International Journal on Advanced Science, Engineering and Information Technology

In this paper, a new reducing agent known as ferro-silicocalcium is being studied for its application in magnesium production through the Pidgeon process. Ferro-silicocalcium with main phase components CaSi2 and Si can reduce Mg from dolomite at a lower temperature than a traditional reducing agent. It thus improves the efficiency of magnesium production and solves the large energy consumption problem of the Pidgeon process.
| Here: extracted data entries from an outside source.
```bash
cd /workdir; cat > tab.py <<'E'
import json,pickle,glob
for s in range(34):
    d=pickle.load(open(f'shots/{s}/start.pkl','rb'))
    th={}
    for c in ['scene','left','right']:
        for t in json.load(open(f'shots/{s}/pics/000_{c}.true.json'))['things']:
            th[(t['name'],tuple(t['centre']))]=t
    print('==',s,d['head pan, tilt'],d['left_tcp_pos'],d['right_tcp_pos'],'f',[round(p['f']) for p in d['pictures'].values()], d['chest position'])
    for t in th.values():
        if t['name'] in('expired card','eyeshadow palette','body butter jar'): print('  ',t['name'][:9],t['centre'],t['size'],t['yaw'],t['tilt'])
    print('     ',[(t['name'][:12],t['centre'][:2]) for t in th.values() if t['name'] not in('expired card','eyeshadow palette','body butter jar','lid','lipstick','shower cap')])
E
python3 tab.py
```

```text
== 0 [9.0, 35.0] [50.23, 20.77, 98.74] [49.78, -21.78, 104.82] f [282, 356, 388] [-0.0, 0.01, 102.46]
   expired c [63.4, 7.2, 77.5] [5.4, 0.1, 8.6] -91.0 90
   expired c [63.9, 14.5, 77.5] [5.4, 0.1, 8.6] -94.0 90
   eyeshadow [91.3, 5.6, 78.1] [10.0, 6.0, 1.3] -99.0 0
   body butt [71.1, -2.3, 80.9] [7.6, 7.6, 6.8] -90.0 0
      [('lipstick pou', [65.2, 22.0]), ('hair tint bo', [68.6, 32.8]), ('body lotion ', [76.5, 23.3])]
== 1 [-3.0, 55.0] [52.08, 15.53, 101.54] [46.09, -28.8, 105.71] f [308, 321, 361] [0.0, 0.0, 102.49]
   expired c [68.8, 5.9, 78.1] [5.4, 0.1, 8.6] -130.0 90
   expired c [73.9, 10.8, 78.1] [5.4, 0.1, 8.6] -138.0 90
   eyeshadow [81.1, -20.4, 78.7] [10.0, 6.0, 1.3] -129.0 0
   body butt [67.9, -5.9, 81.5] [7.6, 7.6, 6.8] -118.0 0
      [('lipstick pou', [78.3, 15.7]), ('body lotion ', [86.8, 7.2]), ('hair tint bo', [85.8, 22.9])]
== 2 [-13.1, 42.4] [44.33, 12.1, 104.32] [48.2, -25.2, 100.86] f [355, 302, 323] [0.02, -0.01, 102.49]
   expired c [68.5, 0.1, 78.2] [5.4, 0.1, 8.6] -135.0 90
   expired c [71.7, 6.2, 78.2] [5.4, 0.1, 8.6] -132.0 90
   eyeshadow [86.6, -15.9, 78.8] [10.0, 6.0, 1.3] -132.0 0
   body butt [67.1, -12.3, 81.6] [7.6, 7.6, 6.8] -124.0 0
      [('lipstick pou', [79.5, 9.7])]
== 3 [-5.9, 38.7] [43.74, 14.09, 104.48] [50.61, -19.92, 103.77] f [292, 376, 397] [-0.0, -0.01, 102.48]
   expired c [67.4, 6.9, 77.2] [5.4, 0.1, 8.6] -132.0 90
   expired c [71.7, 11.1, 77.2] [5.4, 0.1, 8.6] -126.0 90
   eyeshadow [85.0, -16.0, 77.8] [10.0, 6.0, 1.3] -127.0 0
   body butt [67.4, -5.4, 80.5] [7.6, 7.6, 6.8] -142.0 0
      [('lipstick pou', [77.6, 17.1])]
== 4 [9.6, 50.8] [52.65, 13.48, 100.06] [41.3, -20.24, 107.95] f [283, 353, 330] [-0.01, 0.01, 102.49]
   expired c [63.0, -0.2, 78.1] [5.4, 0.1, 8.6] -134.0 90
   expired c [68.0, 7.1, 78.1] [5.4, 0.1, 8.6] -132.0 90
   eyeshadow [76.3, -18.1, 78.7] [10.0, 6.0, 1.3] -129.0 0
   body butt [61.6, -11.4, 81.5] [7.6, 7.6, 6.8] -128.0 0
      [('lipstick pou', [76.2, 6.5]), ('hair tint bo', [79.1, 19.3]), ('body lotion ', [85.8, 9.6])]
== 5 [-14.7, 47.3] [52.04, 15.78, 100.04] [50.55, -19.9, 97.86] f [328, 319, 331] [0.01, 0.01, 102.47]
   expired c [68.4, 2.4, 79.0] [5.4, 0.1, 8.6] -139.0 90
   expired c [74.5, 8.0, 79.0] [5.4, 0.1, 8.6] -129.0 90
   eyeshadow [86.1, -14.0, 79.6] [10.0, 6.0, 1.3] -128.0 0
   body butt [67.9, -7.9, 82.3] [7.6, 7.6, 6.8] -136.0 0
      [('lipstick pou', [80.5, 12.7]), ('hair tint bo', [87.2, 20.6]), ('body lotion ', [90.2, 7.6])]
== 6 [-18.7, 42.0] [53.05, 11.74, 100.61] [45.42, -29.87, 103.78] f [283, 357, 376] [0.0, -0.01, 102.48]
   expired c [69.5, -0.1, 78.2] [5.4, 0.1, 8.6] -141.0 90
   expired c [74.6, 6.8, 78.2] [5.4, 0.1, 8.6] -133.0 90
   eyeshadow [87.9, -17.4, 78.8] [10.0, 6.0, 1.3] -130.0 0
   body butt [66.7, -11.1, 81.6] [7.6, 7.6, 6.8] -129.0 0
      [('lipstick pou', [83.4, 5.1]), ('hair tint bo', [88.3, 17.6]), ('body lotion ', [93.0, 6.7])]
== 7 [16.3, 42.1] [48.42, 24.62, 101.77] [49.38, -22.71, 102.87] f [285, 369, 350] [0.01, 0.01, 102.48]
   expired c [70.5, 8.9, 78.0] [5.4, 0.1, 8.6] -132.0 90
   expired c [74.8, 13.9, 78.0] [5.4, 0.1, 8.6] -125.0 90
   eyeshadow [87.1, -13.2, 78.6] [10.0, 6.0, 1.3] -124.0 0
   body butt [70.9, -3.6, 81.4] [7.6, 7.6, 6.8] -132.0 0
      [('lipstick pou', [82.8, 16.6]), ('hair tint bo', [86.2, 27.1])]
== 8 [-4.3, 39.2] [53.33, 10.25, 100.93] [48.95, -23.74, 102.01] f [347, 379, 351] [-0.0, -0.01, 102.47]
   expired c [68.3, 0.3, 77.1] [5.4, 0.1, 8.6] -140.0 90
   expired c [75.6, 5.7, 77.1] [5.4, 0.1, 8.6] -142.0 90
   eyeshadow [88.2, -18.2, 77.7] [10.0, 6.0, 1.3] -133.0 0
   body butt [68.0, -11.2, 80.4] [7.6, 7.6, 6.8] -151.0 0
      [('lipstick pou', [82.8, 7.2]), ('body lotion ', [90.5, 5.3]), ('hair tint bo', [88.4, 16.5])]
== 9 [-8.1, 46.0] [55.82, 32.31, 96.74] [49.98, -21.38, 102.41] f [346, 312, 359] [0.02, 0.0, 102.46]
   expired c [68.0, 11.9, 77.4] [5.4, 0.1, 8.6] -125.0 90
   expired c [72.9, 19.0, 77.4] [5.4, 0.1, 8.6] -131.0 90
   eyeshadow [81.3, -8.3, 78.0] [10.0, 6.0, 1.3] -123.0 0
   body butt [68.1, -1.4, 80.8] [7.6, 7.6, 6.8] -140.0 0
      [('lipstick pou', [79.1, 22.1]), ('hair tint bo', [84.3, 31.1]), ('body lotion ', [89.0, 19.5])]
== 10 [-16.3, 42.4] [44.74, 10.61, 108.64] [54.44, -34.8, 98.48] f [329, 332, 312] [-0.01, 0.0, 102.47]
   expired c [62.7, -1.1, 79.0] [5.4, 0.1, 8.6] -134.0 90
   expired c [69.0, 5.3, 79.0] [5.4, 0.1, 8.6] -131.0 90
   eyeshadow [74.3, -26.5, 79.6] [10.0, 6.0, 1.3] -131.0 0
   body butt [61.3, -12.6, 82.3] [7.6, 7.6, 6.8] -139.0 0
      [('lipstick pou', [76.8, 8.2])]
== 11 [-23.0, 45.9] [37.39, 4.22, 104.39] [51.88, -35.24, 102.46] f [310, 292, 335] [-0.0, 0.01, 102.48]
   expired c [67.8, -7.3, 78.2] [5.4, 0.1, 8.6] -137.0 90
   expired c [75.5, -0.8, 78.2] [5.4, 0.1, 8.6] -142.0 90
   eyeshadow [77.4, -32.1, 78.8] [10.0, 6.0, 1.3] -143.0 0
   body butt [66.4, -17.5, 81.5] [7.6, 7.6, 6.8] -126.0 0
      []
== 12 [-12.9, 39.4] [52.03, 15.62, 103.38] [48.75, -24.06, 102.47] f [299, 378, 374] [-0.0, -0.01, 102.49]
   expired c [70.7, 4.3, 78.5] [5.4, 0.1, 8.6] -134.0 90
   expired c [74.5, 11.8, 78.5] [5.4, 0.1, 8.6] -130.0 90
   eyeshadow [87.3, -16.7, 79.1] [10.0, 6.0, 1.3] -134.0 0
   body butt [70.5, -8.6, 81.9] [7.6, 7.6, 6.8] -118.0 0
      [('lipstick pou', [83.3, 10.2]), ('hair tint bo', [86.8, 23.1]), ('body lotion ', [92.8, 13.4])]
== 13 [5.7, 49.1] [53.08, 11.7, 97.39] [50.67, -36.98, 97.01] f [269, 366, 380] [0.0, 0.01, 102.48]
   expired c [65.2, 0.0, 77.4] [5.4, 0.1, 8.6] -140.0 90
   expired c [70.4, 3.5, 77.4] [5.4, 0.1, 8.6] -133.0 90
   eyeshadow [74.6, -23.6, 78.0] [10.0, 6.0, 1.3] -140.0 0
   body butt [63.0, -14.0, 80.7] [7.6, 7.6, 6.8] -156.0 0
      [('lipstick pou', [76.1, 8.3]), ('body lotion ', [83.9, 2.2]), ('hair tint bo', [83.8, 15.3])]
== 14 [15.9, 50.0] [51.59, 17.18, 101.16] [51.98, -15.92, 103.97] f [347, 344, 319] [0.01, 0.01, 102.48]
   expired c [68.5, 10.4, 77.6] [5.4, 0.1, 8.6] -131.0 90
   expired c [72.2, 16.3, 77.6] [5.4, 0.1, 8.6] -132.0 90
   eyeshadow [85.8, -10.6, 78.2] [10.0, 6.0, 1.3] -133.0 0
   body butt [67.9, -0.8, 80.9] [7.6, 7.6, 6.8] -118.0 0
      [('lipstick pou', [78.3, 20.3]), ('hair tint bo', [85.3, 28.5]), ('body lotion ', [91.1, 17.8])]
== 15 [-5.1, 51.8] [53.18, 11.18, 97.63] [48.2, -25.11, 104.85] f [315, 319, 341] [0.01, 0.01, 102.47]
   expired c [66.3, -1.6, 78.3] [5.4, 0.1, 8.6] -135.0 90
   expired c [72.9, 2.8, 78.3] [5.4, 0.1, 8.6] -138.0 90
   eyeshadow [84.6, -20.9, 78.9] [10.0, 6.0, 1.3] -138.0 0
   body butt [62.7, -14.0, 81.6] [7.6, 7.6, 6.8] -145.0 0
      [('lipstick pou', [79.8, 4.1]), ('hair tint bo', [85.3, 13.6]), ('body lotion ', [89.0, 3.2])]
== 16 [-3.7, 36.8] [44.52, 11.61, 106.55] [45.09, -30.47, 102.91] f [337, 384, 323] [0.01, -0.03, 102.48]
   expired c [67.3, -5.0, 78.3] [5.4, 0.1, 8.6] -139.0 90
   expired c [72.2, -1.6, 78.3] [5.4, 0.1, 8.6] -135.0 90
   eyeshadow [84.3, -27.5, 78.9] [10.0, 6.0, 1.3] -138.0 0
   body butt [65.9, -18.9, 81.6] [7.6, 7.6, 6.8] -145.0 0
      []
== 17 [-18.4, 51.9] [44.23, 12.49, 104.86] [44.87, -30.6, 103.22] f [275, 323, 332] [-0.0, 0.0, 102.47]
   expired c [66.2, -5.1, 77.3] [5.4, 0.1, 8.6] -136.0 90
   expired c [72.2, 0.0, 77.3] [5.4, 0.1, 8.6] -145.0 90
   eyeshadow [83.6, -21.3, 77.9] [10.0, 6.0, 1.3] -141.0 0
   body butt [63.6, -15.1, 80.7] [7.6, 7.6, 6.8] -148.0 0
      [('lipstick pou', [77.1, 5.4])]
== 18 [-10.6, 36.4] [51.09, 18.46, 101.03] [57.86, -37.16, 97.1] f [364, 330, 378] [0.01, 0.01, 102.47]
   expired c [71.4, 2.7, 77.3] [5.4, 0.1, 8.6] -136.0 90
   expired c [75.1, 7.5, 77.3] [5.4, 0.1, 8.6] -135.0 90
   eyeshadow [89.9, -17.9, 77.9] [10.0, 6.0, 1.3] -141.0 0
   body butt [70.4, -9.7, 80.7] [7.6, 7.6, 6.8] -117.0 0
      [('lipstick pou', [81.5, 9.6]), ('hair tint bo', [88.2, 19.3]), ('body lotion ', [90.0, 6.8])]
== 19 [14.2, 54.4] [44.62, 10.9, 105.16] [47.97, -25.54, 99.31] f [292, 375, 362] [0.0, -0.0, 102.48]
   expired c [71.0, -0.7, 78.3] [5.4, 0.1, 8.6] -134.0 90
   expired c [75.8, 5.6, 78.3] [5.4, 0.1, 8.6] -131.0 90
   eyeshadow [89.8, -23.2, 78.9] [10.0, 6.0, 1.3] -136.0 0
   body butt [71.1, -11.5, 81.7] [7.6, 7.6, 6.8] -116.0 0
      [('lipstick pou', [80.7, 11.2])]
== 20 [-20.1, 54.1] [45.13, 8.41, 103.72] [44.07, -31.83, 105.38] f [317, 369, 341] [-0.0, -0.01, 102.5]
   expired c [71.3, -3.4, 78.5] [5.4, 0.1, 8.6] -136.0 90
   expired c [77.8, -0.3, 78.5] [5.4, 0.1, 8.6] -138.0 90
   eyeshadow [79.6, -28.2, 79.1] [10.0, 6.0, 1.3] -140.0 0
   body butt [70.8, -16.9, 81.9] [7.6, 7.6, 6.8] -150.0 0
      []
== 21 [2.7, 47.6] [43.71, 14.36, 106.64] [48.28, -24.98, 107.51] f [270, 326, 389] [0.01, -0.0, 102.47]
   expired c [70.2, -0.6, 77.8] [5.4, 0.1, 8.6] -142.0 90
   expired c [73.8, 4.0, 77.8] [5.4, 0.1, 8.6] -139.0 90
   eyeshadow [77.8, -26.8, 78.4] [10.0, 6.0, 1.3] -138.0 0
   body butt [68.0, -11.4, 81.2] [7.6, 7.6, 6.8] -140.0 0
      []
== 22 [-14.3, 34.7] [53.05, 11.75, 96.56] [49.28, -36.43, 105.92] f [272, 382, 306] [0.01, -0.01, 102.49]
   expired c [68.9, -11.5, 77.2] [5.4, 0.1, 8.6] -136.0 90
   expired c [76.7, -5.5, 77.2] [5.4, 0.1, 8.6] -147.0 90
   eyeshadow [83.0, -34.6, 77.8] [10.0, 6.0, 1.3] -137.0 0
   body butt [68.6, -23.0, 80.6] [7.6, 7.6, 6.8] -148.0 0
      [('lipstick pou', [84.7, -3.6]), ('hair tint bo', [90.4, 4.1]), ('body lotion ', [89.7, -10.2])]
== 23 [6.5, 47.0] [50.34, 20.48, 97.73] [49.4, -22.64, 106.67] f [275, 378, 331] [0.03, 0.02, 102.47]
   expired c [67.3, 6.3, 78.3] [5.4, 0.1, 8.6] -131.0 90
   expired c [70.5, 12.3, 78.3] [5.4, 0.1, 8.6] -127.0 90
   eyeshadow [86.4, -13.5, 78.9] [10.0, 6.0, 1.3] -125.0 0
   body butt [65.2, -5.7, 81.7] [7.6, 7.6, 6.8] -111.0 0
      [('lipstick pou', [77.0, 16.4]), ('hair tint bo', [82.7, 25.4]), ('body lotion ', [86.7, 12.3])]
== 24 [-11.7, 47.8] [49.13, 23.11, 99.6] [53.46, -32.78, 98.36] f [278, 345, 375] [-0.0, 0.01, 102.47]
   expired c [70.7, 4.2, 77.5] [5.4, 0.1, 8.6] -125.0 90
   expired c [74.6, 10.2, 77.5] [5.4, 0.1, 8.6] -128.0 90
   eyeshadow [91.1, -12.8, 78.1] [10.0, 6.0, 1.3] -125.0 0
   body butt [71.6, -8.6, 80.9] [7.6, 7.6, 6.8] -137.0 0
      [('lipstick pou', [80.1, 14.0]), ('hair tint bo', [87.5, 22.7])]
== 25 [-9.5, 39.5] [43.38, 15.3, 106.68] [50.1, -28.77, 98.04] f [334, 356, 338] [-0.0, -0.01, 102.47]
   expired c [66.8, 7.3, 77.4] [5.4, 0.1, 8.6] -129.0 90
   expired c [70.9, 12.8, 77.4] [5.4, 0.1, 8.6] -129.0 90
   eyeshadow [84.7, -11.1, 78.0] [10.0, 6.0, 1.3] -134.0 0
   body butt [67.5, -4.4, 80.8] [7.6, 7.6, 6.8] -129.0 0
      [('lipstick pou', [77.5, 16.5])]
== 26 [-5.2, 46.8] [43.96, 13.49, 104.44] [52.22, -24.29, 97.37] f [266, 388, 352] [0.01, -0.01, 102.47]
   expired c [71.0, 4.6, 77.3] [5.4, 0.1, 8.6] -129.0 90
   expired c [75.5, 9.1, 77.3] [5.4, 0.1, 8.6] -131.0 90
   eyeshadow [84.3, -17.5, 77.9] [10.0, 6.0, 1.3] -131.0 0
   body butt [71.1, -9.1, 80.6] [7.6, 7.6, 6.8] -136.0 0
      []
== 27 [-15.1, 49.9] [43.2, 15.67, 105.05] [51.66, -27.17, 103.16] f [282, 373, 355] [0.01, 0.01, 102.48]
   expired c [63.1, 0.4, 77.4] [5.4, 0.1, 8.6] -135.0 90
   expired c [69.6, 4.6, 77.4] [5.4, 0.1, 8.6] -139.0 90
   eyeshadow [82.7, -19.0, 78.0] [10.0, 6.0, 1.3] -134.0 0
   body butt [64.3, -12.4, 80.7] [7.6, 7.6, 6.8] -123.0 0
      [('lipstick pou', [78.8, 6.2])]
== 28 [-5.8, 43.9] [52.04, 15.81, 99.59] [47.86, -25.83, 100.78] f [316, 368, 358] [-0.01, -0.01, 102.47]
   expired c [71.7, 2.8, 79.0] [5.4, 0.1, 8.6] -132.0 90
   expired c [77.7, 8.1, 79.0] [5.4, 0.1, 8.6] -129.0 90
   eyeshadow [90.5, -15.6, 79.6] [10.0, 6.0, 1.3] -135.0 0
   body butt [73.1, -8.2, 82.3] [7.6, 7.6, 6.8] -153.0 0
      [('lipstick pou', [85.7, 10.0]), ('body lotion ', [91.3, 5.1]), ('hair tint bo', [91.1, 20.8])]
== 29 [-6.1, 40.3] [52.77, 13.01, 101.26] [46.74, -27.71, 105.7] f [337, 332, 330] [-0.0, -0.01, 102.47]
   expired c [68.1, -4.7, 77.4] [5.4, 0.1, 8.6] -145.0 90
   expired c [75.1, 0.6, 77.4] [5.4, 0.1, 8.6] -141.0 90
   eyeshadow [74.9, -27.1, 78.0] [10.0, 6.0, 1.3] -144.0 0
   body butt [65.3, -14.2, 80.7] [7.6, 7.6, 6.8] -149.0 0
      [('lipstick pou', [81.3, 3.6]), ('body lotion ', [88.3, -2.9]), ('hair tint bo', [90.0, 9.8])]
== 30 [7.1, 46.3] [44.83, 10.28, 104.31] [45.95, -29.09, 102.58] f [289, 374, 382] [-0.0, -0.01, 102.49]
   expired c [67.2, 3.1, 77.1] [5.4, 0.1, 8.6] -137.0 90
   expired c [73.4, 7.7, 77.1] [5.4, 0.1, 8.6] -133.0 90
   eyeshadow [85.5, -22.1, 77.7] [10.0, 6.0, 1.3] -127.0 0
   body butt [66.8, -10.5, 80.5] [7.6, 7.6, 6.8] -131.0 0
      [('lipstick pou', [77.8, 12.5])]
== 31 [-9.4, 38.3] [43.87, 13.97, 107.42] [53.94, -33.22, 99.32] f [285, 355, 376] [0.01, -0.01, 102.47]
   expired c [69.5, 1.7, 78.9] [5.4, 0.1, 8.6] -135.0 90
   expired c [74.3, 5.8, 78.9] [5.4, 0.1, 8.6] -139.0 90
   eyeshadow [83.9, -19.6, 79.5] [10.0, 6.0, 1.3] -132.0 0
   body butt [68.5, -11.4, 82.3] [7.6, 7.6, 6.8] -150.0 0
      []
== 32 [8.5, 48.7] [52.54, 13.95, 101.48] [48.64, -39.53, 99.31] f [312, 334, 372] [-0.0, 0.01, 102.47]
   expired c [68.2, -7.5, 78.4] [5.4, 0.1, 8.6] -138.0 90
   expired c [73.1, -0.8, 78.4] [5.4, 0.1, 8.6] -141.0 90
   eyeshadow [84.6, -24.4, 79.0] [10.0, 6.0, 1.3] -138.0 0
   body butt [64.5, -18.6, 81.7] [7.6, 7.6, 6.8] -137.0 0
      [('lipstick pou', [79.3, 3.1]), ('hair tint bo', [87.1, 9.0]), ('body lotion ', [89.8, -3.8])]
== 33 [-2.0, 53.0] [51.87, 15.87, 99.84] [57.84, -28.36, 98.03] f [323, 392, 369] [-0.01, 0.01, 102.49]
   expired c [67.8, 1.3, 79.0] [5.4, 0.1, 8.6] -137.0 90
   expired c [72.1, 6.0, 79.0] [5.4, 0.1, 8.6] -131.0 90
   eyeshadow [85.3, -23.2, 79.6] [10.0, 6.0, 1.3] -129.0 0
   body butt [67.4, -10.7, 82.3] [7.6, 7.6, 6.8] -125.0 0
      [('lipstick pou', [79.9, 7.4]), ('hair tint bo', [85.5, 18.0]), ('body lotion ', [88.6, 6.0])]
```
This paper presents thermodynamics calculations and experimental study on reducing magnesium from Thanhhoa dolomite with the new reducing agents known as ferro-silicocalcium and ferrosilicon as traditional reducing agents. From the thermodynamics calculations, CaSi2 in the ferro-silicocalcium can eliminate magnesium oxide at temperatures 1000°C lower than FeSi2 in ferrosilicon. This leads to a substantial decrease in the recovery temperature. When CaSi2 is decomposed, it releases silicon to improve the reduction process at temperatures greater than 1100°C. Experiments are performed to confirm the calculation results. The reduction process of dolomite by ferro-silicocalcium and ferrosilicon was analyzed by phases analysis of reduction slag through X-ray diffraction. The experimental results show that when using ferro-silicocalcium as a reducing agent, the recovering magnesium oxide efficiency reaches 91.3% over three hours with a recovering temperature of 1200°C. The efficiency is 7% higher than the traditional method using ferrosilicon under the same conditions. This proves that using ferro-silicocalcium as a reducing agent reduces the operating temperature of the reducing system and saves energy for the whole process. Therefore, ferro-silicocalium promises to be an effective alternative reducing agent in magnesium production.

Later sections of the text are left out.